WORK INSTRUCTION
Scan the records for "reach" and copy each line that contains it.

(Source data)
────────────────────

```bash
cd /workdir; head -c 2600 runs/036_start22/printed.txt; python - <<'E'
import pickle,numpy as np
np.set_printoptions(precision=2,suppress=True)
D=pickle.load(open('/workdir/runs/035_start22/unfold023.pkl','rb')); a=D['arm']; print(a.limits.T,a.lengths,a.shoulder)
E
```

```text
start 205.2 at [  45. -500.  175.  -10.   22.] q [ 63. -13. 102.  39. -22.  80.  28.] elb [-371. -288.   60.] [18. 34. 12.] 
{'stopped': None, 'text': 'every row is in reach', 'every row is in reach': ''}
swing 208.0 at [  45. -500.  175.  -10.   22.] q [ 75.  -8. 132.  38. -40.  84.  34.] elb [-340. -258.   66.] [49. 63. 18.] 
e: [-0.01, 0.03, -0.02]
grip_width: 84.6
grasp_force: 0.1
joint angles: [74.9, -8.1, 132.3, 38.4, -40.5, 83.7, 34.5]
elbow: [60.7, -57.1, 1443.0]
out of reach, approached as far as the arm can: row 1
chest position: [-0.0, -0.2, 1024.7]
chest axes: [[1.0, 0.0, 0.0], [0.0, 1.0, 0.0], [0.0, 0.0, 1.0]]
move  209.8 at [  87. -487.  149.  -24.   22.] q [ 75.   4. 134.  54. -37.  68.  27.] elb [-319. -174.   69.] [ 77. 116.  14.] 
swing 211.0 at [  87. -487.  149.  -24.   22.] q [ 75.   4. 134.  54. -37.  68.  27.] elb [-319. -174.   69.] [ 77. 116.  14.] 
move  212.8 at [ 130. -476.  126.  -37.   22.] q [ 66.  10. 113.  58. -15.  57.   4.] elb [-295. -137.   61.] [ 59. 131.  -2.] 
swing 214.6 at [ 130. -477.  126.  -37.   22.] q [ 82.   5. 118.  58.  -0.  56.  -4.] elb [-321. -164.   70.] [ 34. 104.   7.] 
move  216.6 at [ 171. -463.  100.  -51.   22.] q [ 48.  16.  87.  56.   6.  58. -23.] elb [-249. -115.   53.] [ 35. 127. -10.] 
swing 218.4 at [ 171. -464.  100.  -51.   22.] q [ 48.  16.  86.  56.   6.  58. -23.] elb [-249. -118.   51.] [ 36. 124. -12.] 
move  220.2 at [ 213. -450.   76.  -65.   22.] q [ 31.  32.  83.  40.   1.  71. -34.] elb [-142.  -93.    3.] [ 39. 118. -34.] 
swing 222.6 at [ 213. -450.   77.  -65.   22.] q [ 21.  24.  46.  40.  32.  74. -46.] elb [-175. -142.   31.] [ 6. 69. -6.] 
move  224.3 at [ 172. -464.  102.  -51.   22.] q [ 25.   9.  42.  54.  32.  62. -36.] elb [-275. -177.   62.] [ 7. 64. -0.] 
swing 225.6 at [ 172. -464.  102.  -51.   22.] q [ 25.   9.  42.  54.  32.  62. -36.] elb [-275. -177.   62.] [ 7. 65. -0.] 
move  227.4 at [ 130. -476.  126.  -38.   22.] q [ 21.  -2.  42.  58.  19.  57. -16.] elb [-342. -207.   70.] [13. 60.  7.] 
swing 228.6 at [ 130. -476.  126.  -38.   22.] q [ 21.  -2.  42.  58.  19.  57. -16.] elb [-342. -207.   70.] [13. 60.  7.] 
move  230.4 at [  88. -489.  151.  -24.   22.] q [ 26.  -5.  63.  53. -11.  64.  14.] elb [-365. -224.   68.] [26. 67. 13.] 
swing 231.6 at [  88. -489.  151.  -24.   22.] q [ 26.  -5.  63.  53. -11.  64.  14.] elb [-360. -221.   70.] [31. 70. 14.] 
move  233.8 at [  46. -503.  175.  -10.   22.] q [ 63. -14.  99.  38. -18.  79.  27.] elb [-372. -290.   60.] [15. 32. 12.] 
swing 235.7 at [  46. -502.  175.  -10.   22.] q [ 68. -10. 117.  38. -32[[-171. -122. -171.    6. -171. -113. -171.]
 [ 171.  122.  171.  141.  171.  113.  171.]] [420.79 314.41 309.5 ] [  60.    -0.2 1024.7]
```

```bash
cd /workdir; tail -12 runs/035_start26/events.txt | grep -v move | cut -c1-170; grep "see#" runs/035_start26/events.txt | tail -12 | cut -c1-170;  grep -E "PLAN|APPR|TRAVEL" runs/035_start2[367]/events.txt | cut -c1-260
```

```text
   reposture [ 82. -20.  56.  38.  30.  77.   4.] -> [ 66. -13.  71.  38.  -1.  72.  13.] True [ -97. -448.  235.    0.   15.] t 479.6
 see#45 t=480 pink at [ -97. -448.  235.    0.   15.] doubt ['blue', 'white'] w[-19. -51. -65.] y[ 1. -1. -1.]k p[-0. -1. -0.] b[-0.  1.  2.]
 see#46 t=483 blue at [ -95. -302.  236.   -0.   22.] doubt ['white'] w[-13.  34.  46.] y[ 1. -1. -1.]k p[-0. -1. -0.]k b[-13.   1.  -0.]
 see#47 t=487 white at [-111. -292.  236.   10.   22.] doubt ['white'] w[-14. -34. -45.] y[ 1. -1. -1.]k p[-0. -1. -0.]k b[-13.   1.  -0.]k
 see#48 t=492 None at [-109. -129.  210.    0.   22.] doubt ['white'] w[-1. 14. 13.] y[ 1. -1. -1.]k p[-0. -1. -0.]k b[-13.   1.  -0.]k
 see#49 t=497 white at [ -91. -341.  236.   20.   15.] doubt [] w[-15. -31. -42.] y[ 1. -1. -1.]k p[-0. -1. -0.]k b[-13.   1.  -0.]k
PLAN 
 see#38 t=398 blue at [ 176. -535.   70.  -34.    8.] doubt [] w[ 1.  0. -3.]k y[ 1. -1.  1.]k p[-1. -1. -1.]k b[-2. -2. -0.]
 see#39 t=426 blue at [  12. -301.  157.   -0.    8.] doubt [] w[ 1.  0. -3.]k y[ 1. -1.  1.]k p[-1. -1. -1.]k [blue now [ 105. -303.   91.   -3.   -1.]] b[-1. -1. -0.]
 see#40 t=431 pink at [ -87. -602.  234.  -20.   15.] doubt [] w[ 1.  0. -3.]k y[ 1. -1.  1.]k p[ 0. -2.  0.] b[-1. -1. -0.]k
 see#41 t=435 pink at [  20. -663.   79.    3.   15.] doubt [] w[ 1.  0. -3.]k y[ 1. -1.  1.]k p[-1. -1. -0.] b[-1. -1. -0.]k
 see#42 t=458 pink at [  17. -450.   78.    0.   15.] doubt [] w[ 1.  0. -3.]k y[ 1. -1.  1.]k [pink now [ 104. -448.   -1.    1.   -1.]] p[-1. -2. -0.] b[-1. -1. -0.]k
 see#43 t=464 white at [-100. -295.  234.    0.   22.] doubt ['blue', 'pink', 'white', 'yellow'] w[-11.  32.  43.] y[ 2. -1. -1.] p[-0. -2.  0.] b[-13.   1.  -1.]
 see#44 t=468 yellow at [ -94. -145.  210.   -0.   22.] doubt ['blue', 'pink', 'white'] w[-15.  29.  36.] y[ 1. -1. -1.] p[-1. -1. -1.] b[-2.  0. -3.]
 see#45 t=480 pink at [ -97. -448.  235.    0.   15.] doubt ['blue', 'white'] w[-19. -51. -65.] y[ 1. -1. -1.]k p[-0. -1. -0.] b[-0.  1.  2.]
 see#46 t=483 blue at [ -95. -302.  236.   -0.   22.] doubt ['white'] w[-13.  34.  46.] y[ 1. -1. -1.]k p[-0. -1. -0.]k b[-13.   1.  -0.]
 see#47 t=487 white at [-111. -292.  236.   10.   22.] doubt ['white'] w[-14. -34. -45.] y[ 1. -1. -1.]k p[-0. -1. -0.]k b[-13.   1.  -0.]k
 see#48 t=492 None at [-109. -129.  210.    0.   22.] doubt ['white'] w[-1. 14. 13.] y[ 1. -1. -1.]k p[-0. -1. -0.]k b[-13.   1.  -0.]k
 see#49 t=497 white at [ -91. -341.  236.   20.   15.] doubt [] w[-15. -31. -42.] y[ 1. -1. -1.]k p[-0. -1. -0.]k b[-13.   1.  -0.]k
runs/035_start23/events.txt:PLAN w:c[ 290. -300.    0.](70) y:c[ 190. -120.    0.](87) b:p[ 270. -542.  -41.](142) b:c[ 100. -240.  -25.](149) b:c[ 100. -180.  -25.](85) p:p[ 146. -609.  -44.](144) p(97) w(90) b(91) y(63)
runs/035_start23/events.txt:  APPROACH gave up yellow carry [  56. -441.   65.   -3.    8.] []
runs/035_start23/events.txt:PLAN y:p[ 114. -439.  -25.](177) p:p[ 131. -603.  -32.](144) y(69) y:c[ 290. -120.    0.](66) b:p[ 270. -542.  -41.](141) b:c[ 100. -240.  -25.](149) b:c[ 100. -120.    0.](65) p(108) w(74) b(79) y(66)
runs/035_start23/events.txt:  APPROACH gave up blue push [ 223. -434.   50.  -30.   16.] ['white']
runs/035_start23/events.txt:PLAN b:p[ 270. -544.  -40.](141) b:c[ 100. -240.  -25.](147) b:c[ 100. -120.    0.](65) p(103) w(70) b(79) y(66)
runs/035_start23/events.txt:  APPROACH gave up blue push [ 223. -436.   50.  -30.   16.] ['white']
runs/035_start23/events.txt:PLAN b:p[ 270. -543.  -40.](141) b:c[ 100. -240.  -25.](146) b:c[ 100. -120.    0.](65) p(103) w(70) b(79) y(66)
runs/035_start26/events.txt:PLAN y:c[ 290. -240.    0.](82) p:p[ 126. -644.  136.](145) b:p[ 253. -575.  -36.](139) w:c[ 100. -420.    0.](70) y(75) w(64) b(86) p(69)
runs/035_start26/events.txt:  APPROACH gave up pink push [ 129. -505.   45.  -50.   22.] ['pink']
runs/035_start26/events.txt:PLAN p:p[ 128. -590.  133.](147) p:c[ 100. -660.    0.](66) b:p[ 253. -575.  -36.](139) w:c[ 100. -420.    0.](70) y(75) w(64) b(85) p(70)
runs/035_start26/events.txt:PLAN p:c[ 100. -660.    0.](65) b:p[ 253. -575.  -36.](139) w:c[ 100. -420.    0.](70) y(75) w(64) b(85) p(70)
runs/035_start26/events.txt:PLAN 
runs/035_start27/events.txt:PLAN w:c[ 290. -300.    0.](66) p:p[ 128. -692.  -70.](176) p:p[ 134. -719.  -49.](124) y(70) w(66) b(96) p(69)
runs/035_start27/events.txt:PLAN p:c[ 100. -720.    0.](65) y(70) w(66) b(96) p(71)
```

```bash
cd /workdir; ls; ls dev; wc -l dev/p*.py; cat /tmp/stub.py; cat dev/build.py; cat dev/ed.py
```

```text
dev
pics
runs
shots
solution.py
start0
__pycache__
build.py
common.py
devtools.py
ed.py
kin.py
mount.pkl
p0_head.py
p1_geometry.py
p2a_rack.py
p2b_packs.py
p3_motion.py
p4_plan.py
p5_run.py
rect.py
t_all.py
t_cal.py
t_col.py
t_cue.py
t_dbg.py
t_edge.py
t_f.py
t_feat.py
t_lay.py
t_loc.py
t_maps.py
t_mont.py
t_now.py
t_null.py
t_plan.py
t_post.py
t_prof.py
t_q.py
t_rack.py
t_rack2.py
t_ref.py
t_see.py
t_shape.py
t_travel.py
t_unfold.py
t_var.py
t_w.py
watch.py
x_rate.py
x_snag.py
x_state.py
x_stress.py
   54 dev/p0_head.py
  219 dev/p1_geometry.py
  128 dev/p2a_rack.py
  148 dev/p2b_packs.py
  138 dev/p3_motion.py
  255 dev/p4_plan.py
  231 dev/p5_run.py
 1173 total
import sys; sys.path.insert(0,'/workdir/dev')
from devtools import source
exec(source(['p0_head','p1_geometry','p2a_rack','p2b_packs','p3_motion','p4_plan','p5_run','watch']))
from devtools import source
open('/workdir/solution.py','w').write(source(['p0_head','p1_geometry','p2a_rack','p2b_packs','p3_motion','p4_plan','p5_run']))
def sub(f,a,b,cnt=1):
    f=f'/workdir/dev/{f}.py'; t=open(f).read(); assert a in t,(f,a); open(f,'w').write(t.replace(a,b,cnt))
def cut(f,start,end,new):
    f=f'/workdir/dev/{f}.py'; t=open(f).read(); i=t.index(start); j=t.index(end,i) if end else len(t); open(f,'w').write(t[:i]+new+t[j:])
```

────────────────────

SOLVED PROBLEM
{'stopped': None, 'text': 'every row is in reach', 'every row is in reach': ''}
out of reach, approached as far as the arm can: row 1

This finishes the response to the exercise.